A Máquina do Apocalipse

Jamais on ne fait le mal si pleinement et si gaiement que quand on le fait par conviction religieuse

(Blaise Pascal em “Pensées”, parte II, artigo 17)


"With or without religion, you would have good people doing good things and evil people doing evil things. But for good people to do evil things, that takes religion"

(Steven Weinberg, citado no The New York Times, 20 de Abril, 1999)


O princípio de Tânatos (ou pulsão de morte), elaborado por Sigmund Freud em seu artigo “Jenseits des Lustprinzips” (Além do Princípio de Prazer) de 1920, define-se como o instinto biológico que compele todo organismo vivo a retornar a seu estado inorgânico, ao estado primordial de toda matéria. Em oposição a Eros (instinto de prazer, autopreservação e reprodução) que trabalha em favor da vida e sua propagação, Tânatos serve à autodestruição, à dissolução e à desordem. Entendido como um mecanismo biológico que aciona a desagregação molecular (mecanismo já presente na mais primitiva célula de priscas eras), Tânatos hoje se manifesta em nosso psiquismo como uma entidade nefasta que nos instiga à destruição. É ele que nos induz à agressividade gratuita, a pequenos e grandes atos de vandalismo, à imprudência e a todo tipo de conduta que envolva perigo desnecessário. Ainda que nosso senso crítico resista a aceitar este dualismo aparentemente fácil e artificial (nascido da mente de um psicanalista), não podemos negar que o princípio de Tânatos denuncia um dos traços mais marcantes de nossa natureza (tão marcante que já é truísmo dizê-lo): nossa irrefreável disposição para destruir indiscriminadamente.

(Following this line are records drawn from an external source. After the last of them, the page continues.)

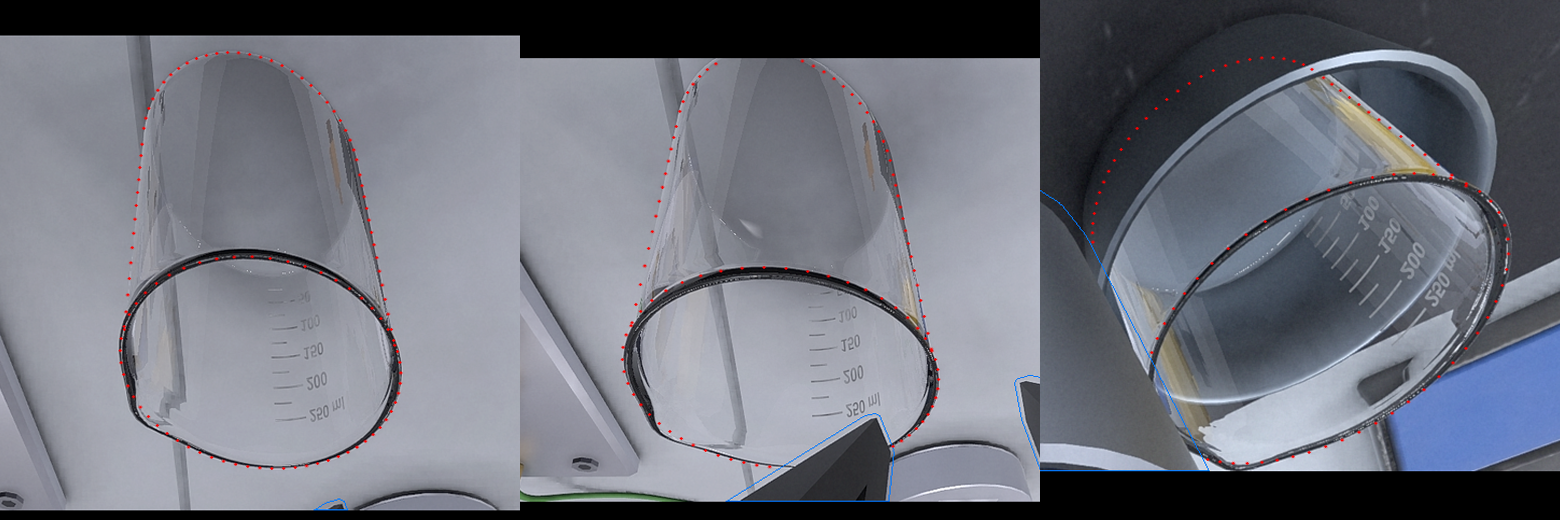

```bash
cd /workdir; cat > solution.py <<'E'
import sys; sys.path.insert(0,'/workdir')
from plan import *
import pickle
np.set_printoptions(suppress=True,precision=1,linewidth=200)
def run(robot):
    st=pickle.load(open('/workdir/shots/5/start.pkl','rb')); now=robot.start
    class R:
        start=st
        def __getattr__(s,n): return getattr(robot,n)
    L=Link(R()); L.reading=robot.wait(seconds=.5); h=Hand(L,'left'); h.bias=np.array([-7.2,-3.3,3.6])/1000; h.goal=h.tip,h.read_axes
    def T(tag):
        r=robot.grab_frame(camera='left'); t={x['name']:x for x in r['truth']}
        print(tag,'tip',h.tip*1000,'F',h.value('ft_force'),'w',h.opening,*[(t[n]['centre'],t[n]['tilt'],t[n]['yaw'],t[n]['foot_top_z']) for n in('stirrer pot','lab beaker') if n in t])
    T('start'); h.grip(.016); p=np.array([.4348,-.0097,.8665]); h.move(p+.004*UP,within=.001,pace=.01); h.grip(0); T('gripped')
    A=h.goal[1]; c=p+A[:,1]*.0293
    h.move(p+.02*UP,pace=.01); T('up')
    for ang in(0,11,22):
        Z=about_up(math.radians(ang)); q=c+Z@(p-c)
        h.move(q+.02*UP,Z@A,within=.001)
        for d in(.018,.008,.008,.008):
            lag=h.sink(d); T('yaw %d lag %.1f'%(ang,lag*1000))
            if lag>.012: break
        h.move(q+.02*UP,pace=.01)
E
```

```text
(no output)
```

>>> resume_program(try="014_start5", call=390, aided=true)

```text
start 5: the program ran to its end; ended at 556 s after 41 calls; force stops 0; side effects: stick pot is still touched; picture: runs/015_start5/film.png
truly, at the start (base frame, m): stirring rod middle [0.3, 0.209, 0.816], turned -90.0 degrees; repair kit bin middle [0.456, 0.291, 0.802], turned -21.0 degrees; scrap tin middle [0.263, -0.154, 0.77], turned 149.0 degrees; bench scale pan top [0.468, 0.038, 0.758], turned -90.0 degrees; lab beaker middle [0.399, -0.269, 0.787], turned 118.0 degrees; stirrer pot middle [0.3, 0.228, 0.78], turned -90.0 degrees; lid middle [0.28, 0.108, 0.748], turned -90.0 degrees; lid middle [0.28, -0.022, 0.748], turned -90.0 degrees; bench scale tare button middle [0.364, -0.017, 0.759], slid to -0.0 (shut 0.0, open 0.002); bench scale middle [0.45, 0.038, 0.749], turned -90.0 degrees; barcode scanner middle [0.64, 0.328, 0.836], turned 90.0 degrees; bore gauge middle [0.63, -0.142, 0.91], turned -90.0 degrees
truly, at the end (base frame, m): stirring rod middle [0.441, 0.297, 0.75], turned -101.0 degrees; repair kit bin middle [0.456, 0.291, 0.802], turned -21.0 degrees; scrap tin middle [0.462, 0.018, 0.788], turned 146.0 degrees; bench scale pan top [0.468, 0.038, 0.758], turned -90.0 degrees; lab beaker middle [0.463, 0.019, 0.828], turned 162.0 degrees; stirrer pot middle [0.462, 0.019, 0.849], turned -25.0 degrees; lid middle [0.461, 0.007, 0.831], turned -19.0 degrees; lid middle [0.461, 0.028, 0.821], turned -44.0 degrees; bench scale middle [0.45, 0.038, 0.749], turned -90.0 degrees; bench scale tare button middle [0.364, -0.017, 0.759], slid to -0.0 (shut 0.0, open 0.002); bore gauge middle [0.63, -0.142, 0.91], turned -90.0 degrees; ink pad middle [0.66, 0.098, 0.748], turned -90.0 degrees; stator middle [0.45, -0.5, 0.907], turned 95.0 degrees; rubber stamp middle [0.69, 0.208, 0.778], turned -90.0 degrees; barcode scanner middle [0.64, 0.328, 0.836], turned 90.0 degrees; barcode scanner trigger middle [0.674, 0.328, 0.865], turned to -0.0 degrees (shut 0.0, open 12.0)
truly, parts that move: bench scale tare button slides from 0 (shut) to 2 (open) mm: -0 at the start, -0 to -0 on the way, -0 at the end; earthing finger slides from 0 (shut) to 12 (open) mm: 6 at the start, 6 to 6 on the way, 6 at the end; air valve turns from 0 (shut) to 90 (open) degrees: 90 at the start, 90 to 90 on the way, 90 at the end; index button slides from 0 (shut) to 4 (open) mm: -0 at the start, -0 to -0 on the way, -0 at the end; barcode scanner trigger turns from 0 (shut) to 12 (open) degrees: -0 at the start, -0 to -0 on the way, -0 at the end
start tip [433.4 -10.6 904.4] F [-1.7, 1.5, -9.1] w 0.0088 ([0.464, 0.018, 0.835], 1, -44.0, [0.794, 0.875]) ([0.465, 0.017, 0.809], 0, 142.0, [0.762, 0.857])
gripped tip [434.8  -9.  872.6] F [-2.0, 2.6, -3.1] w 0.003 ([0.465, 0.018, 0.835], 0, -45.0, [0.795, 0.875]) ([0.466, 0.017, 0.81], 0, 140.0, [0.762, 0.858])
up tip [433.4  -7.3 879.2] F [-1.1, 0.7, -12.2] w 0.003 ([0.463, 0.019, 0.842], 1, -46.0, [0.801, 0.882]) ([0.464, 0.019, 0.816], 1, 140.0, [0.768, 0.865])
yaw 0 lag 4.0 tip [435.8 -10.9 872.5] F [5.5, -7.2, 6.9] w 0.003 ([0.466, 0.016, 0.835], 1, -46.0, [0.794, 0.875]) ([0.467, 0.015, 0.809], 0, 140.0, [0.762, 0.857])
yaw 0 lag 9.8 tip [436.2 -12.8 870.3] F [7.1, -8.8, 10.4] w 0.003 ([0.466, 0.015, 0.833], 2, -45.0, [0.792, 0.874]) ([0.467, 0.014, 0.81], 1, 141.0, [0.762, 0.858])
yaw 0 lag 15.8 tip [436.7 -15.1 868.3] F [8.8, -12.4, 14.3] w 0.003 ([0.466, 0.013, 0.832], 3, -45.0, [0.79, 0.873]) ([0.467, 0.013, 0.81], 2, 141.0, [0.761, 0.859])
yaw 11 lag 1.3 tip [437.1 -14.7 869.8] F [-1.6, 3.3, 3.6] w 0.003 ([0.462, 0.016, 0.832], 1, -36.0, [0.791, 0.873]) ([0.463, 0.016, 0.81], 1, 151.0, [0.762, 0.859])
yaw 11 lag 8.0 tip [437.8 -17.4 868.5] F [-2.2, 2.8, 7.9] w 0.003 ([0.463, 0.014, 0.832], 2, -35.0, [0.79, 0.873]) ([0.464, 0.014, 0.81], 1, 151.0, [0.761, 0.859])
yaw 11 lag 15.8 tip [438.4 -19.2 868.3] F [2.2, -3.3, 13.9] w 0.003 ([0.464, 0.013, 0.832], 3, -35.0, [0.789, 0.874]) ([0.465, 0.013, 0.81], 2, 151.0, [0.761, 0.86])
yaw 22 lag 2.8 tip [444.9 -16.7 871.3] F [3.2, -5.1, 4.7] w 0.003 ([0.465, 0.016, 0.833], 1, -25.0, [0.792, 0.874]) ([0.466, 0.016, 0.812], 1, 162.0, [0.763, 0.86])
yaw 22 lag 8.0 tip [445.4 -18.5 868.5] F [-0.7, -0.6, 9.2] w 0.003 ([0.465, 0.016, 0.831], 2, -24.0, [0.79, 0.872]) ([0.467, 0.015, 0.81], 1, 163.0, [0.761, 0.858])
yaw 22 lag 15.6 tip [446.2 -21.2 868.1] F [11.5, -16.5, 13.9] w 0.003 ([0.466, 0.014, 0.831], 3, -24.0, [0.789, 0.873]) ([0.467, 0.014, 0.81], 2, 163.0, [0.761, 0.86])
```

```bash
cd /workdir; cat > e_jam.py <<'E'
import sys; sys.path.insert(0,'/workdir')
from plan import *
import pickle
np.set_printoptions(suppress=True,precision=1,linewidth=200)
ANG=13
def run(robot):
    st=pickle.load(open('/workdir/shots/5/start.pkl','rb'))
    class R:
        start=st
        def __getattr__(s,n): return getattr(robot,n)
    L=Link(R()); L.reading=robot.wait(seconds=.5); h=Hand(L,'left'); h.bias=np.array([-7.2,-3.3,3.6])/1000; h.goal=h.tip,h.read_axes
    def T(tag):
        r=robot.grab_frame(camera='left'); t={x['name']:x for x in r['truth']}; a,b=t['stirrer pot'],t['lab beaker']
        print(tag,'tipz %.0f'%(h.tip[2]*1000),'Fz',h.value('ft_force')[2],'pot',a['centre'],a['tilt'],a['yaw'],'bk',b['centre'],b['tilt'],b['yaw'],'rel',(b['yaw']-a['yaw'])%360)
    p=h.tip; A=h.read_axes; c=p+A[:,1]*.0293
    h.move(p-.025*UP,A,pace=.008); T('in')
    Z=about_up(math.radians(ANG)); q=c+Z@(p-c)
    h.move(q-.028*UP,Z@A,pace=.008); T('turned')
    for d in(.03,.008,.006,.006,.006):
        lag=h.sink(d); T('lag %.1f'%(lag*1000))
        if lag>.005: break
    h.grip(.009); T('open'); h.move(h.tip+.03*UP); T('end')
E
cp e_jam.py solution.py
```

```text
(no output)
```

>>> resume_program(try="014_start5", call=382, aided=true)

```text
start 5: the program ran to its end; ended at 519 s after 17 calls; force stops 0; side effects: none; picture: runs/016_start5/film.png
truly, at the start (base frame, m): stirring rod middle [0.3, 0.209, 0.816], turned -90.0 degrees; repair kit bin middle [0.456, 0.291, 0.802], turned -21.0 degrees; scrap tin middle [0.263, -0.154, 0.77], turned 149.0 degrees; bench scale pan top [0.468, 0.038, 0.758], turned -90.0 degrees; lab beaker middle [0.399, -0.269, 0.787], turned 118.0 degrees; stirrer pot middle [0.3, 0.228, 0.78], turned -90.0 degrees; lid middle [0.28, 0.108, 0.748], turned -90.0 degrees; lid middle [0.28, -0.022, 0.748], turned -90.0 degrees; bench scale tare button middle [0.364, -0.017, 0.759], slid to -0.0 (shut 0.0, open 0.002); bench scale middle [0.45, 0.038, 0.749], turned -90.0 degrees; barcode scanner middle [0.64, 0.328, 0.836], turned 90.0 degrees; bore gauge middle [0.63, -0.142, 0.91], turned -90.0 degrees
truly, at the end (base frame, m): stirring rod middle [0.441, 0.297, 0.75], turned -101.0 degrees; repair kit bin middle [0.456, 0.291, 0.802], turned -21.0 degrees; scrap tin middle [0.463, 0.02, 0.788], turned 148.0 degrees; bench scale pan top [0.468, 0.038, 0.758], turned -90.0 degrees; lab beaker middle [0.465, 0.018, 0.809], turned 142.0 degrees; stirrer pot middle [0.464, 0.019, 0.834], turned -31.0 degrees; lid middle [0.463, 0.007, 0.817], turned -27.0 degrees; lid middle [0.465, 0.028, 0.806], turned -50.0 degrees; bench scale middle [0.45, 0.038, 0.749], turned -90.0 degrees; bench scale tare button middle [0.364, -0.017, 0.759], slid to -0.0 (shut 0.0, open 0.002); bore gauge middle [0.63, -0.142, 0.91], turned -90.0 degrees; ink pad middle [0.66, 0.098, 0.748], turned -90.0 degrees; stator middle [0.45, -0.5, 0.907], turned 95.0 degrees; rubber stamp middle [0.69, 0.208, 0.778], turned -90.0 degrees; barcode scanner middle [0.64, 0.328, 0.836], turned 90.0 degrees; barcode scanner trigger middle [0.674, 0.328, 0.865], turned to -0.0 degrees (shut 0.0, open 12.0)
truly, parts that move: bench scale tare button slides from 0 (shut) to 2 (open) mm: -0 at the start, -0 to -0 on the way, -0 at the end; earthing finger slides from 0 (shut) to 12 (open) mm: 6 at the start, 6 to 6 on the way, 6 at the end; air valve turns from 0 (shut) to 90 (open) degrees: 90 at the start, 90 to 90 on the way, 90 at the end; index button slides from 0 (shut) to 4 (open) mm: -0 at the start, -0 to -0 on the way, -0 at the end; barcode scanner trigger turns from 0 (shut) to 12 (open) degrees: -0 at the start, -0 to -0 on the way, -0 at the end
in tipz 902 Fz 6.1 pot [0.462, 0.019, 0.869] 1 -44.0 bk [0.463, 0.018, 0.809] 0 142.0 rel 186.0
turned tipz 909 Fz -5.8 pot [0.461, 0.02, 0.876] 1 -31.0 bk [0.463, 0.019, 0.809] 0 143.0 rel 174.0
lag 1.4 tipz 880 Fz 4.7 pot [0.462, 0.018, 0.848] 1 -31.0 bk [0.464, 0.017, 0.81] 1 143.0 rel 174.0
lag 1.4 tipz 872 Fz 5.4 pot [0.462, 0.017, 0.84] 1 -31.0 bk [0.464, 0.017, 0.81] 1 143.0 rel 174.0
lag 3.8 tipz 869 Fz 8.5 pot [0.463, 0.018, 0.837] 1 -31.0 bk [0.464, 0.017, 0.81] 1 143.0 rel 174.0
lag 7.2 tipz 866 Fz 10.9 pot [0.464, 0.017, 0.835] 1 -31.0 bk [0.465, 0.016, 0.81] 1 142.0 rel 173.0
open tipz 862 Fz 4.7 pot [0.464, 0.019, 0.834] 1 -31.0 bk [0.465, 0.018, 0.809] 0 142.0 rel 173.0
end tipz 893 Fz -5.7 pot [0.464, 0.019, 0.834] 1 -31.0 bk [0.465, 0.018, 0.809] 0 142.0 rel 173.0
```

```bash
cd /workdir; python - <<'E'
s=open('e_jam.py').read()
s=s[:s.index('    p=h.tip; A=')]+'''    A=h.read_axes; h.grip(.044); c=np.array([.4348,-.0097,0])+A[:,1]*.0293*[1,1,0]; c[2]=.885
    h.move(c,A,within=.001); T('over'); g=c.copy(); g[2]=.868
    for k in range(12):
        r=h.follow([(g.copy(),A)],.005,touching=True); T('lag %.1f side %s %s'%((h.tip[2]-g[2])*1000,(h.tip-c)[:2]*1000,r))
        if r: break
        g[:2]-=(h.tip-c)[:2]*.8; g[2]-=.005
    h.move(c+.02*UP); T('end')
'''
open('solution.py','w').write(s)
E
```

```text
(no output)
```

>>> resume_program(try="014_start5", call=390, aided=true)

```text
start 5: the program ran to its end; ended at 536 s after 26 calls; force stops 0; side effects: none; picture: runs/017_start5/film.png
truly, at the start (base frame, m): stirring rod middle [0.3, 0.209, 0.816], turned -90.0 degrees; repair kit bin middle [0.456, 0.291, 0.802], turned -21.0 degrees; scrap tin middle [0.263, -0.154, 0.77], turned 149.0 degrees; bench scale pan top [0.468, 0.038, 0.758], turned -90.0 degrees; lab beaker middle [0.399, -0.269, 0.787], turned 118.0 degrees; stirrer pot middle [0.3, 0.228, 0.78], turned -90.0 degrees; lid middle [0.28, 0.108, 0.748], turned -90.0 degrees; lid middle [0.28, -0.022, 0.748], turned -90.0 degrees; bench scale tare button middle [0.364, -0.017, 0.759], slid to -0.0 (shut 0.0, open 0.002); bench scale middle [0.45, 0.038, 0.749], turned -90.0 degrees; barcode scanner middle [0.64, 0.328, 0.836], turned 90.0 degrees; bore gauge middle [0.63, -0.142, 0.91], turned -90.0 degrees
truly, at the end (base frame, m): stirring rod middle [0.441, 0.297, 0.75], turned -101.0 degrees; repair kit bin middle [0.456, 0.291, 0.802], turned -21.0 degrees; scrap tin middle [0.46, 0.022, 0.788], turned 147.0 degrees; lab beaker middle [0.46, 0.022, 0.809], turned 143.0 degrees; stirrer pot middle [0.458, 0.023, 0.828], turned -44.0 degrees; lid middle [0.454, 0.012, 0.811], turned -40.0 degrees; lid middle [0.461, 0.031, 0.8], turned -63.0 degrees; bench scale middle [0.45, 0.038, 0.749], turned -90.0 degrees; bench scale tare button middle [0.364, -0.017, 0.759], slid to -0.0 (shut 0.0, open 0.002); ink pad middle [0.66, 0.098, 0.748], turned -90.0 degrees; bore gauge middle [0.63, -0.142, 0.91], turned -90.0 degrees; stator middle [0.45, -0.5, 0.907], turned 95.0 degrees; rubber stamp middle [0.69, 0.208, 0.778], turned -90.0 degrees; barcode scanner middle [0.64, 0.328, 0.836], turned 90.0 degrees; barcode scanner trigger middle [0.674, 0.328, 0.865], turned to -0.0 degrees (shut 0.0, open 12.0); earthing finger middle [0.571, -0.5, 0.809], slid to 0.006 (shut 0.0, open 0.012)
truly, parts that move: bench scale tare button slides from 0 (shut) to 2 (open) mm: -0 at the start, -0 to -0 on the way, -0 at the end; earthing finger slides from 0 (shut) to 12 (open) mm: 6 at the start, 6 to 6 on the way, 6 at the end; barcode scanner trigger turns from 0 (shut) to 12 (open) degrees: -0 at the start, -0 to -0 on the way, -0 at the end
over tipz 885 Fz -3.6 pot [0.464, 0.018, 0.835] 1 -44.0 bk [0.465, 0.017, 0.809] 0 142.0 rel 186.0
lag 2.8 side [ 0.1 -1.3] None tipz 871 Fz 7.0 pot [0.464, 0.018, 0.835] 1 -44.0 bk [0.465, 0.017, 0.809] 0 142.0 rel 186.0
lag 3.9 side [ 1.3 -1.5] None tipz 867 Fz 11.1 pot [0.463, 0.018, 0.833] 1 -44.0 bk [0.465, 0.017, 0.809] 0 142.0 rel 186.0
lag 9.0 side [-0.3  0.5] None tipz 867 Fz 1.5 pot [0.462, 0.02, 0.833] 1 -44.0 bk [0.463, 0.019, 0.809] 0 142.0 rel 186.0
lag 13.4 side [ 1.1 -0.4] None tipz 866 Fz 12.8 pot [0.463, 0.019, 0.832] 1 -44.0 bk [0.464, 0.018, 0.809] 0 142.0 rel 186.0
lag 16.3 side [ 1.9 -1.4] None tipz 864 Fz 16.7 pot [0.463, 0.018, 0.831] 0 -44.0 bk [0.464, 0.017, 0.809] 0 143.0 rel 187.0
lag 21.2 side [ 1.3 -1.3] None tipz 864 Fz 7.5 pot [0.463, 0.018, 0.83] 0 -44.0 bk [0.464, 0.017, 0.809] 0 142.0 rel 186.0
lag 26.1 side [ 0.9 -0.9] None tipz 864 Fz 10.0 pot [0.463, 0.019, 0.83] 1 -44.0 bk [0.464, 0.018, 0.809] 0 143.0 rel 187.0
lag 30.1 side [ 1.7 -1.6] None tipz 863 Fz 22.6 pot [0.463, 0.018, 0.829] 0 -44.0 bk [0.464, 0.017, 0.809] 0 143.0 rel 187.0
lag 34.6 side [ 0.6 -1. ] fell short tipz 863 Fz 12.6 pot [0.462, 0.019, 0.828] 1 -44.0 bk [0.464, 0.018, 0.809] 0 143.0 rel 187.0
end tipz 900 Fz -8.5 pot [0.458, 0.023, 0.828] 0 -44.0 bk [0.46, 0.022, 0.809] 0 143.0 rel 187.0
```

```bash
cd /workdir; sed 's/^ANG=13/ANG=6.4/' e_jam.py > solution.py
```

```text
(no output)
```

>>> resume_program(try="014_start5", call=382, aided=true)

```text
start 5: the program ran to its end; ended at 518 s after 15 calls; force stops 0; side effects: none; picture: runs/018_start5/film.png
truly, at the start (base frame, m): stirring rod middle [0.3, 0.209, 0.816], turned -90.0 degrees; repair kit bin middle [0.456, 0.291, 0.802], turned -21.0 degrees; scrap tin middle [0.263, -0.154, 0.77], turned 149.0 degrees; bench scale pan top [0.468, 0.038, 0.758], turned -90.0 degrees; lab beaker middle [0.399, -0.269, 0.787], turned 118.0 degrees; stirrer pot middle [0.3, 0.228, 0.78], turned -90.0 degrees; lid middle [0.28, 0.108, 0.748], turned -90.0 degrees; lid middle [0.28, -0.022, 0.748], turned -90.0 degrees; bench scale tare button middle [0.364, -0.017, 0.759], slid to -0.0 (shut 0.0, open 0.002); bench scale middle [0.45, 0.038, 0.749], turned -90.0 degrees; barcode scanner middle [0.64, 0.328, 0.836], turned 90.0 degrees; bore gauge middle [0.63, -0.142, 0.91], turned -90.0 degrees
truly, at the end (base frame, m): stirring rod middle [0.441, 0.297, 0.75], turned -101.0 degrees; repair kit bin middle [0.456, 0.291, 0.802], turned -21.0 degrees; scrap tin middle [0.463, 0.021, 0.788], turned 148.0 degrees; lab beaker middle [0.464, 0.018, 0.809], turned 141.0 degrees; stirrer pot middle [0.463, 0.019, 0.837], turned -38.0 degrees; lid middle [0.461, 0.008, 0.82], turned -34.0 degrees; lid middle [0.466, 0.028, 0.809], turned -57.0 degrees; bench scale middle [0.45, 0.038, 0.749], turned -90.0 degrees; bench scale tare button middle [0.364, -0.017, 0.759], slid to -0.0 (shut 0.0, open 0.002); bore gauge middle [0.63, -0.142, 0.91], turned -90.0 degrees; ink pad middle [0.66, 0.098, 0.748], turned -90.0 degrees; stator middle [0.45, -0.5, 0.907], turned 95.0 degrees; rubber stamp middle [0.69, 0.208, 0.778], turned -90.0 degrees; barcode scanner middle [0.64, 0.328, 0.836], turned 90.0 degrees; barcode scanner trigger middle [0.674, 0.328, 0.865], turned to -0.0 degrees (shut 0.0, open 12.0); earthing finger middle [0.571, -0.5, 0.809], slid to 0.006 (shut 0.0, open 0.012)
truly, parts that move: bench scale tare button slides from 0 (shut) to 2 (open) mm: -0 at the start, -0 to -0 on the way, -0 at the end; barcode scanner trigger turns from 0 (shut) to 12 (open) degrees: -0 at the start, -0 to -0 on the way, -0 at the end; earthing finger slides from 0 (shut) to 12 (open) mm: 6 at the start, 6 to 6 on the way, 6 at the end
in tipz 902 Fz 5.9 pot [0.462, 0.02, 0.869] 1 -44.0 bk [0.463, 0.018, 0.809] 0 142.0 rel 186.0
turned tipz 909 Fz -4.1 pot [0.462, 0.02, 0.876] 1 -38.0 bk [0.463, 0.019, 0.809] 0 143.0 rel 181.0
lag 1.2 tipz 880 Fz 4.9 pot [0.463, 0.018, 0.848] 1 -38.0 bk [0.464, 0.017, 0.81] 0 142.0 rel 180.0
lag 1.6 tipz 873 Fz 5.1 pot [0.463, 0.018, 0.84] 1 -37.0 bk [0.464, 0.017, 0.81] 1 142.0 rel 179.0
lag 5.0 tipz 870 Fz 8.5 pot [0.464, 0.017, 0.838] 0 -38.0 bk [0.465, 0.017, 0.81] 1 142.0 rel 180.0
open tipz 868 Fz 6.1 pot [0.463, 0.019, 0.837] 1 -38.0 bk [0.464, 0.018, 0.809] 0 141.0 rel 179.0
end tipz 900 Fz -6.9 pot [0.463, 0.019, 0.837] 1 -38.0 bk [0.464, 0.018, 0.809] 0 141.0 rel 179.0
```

Uma explicação mais sensata e criteriosa deste fenômeno vem do zoólogo evolucionista Richard Dawkins, para quem a natureza é governada por um impulso cego. Um impulso que não sabe distinguir o criar do destruir, o malefício do benefício, o bem do mal. Mesmo um comportamento autodestrutivo (que a longo prazo culmine no extermínio da espécie) surge de aquisições evolutivas destinadas a manter a vida a curto prazo. Deste modo, a engenhosidade do cérebro humano (que um dia nas savanas da África serviu para nos proteger de predadores e promover o conforto e a longevidade da espécie) pode hoje reduzir o planeta a um esferóide enfumaçado e sem vida.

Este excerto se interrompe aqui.